Thanks for this, Duncan. I think I'm ready to support a UN led no-fly zone. Arming the "rebels" seems altogether more risky. An international UN ground force would be far preferable. What do you reckon on these suggestions?

calgacus said...

Hi Clark,

I agree arming the rebels involves serious risks - including the possibility of civil war, the possibility that they might committ atrocities themselves if they win (though the fact that the rebels allow doctors in hospitals in areas they control to treat the wounded of both sides is hopeful here) ; and the fact that some factions like the LIFG have been allied to Al Qa'ida in the past.

However Mustafa Abdel Jalil of the rebel Libyan National Council and many other rebels and protesters have said they won't accept foreign ground troops after the occupations in Iraq and Afghanistan - and that they'll fight them if they come. It's possible they might tolerate a UN force - and that would probably be the best option if the UN would approve one that wasn't entirely from any one country or power bloc (e.g not all NATO) but the chances of the UN Security Council agreeing to that before the rebels are crushed entirely and it becomes irrelevant seems slim.

Clark said...

How do we discover where the UN security council stand, and how do we apply pressure? From what I've read, it's Russia that would veto action against Gadaffi's forces. Maybe it's Russia that should send most of a ground force under the control of the UN.

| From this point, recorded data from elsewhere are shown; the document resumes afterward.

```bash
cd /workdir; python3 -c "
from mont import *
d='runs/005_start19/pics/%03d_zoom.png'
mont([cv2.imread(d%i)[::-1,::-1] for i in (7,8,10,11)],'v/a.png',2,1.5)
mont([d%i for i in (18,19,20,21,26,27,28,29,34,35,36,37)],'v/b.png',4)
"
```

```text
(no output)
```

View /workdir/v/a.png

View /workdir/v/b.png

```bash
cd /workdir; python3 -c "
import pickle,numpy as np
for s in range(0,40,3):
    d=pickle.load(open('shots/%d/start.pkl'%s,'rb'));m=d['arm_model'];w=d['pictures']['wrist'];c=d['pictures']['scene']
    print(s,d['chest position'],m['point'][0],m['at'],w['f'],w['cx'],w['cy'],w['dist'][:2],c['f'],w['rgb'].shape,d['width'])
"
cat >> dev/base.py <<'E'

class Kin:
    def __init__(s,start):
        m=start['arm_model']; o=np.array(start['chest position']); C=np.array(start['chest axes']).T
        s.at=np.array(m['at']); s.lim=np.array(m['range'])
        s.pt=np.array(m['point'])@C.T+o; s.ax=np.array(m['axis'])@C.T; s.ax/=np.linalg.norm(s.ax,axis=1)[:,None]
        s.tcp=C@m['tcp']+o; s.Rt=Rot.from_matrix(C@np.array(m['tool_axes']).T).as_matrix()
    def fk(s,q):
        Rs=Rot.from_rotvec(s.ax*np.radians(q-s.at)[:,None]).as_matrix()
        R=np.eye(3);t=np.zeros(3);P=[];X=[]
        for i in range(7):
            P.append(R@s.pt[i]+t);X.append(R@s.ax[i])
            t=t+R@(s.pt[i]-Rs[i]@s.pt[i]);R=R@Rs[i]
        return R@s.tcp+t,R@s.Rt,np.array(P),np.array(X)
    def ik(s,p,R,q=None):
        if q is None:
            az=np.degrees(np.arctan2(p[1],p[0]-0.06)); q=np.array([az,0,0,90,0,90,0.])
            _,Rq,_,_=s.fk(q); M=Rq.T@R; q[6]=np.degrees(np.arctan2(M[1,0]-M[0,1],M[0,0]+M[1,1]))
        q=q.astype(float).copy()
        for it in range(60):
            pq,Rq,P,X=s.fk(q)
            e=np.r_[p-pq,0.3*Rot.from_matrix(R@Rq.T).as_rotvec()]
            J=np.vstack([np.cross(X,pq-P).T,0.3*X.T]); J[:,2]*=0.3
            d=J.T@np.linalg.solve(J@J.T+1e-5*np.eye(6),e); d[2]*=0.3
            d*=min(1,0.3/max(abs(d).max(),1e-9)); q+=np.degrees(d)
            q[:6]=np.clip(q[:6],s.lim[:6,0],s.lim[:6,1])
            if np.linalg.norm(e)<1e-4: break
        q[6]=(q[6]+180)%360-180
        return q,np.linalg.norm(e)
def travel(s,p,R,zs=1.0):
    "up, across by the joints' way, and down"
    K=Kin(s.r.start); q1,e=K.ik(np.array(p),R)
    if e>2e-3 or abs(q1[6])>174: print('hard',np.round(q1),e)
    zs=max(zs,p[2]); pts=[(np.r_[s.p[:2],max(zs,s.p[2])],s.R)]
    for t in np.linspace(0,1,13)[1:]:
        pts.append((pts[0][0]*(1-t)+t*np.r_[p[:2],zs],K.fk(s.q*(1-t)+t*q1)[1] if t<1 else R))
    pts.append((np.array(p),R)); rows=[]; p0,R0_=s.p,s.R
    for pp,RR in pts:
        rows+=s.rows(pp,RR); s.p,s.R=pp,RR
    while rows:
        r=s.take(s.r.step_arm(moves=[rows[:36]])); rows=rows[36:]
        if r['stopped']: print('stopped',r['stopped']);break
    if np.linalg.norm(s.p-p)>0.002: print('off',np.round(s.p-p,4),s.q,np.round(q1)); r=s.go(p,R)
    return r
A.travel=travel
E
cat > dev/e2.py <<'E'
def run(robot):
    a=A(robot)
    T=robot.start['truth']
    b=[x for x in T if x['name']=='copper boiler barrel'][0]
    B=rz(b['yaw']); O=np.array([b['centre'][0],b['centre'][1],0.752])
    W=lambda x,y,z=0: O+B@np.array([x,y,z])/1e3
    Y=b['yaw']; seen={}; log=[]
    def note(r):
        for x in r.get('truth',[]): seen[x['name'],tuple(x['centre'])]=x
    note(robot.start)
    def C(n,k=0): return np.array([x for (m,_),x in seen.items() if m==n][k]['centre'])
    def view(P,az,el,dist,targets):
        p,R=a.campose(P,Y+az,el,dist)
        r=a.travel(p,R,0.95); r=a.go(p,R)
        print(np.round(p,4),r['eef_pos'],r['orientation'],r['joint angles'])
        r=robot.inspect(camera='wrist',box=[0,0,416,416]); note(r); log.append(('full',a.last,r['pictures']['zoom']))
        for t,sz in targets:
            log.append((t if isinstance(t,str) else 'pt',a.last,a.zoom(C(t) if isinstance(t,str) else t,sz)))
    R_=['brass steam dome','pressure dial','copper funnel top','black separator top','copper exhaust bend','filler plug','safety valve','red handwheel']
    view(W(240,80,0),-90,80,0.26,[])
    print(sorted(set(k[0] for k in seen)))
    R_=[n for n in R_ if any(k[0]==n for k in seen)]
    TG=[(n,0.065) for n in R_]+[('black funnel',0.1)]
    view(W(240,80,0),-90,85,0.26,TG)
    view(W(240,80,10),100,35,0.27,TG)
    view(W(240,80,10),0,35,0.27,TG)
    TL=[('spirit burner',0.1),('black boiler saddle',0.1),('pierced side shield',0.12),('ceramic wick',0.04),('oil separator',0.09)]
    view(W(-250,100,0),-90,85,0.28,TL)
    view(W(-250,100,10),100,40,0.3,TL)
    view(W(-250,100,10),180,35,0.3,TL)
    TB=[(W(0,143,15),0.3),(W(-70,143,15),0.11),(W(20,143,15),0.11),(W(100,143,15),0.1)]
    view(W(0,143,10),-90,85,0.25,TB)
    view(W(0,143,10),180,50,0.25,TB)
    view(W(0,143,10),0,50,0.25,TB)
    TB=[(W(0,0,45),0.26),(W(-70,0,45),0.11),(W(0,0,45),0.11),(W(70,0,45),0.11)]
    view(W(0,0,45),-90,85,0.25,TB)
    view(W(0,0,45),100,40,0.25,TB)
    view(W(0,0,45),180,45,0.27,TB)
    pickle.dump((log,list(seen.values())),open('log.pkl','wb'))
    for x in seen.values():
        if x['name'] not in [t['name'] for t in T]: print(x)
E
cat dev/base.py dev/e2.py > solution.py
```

What happened to the covert support for the "rebels"? Did that never really exist?

calgacus said...

I don't know the answer to the positions of all the permanent and current Security Council members' positions, beyond that the Obama administration is divided on it, Britain and France are both for it (probably not least because their heads of government have the lowest poll ratings among NATO countries and are looking for a "patriotic war" boost like Thatcher was in 1982) and Russia and China will likely be against because if Gaddafi survives oil countries which were British, French and American will become Russian or Chinese. A lot of German exports go to Russia and as Craig's pointed out, it gets a lot of it's energy as Russian gas, so it'll likely be against.

I still don't know whether the rebels would tolerate ground troops under UN authorisation - maybe the UN envoy will find out.

There's been talk of the Saudis arming the rebels as a proxy for the US - though their own dictatorship and the troops they're sending to Bahrain to threaten the protesters there suggest they'll be arming the most hardline Islamic fundamentalists if they arm anyone.